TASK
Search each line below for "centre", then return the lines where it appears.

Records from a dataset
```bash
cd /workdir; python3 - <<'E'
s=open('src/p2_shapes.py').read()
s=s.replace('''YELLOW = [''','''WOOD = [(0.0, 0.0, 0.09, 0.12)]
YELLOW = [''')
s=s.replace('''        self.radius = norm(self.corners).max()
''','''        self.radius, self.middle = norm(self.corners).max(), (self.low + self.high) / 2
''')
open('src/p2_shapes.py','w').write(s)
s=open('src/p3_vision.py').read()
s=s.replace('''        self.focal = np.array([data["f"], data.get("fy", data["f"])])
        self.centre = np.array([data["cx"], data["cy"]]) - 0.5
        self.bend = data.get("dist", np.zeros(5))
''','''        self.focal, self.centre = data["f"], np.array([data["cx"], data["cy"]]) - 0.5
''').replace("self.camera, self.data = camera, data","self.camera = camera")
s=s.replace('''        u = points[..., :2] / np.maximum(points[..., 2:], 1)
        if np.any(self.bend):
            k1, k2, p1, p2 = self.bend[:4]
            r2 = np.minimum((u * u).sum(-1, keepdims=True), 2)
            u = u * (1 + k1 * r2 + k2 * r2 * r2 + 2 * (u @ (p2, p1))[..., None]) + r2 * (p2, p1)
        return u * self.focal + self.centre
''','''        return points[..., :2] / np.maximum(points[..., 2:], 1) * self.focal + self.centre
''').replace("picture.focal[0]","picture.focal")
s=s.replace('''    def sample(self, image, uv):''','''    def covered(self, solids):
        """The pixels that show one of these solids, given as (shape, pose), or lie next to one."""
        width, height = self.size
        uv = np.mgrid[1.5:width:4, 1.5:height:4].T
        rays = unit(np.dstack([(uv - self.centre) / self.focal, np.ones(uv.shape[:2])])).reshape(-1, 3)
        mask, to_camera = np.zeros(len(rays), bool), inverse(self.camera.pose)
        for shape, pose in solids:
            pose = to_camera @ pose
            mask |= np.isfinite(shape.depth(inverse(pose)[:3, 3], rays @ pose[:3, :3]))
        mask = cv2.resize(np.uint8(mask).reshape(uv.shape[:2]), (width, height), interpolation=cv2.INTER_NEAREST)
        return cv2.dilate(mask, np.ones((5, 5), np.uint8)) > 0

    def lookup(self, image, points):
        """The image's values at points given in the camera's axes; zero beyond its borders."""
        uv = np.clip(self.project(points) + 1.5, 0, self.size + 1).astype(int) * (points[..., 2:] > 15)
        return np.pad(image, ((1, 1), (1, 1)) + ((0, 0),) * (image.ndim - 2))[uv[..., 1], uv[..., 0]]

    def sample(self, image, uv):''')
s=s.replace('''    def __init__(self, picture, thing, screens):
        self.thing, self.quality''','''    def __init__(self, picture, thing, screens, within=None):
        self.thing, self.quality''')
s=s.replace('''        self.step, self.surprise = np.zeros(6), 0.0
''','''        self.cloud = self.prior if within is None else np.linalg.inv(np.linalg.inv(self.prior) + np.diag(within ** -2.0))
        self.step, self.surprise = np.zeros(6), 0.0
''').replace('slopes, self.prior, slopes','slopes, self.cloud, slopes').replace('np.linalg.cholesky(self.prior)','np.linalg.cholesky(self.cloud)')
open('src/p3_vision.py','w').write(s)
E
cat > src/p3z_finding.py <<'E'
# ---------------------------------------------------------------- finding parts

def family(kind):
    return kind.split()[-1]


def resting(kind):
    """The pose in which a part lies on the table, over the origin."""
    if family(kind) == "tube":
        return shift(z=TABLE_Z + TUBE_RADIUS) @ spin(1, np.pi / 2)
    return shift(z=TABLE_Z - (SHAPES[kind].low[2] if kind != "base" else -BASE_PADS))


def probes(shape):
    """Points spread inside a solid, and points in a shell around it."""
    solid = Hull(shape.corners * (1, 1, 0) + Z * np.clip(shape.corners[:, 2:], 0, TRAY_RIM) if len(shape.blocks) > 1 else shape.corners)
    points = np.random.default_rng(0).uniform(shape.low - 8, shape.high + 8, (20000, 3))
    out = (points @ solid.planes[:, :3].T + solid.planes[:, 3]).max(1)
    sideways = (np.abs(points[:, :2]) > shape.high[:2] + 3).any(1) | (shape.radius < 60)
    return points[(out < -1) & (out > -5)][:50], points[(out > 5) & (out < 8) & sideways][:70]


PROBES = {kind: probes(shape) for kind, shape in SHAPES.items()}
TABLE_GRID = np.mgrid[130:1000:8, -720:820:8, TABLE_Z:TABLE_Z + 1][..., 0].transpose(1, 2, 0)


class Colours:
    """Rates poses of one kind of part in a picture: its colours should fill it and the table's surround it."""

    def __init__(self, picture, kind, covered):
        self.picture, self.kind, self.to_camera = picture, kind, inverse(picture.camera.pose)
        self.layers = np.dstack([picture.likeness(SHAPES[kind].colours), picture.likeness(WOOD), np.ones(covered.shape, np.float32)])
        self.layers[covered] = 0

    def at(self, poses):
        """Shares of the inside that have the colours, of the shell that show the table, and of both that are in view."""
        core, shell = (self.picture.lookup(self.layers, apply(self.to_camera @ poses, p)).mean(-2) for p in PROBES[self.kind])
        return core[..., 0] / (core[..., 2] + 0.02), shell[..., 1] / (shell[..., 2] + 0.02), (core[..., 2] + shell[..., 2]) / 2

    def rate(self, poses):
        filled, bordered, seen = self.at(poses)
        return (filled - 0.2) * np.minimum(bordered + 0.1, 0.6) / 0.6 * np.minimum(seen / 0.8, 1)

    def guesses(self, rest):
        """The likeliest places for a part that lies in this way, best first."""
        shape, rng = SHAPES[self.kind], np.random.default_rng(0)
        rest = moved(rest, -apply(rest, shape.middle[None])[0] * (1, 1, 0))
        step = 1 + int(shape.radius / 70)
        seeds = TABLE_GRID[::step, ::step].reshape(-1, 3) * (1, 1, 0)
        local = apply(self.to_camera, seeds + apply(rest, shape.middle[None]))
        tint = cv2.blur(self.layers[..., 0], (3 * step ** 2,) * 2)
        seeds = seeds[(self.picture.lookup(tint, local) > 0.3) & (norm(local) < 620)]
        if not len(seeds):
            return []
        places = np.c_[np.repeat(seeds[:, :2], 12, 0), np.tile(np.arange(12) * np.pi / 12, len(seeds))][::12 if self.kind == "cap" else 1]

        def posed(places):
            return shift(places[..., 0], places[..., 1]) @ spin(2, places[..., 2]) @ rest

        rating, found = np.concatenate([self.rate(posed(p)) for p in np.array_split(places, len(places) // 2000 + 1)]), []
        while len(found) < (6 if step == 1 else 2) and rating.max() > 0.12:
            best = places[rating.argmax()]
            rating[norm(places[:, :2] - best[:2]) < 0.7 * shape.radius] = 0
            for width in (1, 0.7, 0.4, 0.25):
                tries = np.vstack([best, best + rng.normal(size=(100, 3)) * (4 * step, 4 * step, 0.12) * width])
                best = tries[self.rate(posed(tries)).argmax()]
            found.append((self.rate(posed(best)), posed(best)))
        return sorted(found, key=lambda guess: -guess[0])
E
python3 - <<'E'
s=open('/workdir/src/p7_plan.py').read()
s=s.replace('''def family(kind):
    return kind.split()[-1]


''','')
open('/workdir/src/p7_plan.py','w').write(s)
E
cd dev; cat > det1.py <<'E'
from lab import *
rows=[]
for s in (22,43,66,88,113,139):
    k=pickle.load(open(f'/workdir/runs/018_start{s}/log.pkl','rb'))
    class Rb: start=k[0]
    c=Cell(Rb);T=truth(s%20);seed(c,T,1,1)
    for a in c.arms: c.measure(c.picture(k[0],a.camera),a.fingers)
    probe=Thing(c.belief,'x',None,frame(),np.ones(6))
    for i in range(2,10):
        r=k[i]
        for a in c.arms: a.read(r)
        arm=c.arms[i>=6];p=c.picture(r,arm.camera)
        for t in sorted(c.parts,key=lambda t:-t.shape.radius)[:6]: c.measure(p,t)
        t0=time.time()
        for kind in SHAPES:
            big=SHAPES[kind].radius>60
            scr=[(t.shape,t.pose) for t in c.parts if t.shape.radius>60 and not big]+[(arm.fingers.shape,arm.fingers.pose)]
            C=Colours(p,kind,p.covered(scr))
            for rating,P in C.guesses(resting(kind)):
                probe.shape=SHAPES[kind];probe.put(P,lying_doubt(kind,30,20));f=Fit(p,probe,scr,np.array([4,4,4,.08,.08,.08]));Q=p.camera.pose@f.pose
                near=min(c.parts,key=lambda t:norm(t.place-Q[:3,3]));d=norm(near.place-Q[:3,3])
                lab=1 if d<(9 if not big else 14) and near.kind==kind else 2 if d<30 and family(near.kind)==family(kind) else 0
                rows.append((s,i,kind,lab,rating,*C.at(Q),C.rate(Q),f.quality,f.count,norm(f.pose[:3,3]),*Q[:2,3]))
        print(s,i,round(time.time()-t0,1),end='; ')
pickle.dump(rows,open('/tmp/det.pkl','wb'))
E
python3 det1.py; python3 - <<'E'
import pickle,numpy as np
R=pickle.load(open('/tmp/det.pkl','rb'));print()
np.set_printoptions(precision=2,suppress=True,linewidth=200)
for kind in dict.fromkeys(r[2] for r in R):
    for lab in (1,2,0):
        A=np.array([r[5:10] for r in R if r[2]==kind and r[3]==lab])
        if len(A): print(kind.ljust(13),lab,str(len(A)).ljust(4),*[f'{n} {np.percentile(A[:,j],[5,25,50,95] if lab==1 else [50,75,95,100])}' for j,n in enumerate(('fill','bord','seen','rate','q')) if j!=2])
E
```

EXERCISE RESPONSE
        self.centre = np.array([data["cx"], data["cy"]]) - 0.5
''','''        self.focal, self.centre = data["f"], np.array([data["cx"], data["cy"]]) - 0.5
        return u * self.focal + self.centre
''','''        return points[..., :2] / np.maximum(points[..., 2:], 1) * self.focal + self.centre
        rays = unit(np.dstack([(uv - self.centre) / self.focal, np.ones(uv.shape[:2])])).reshape(-1, 3)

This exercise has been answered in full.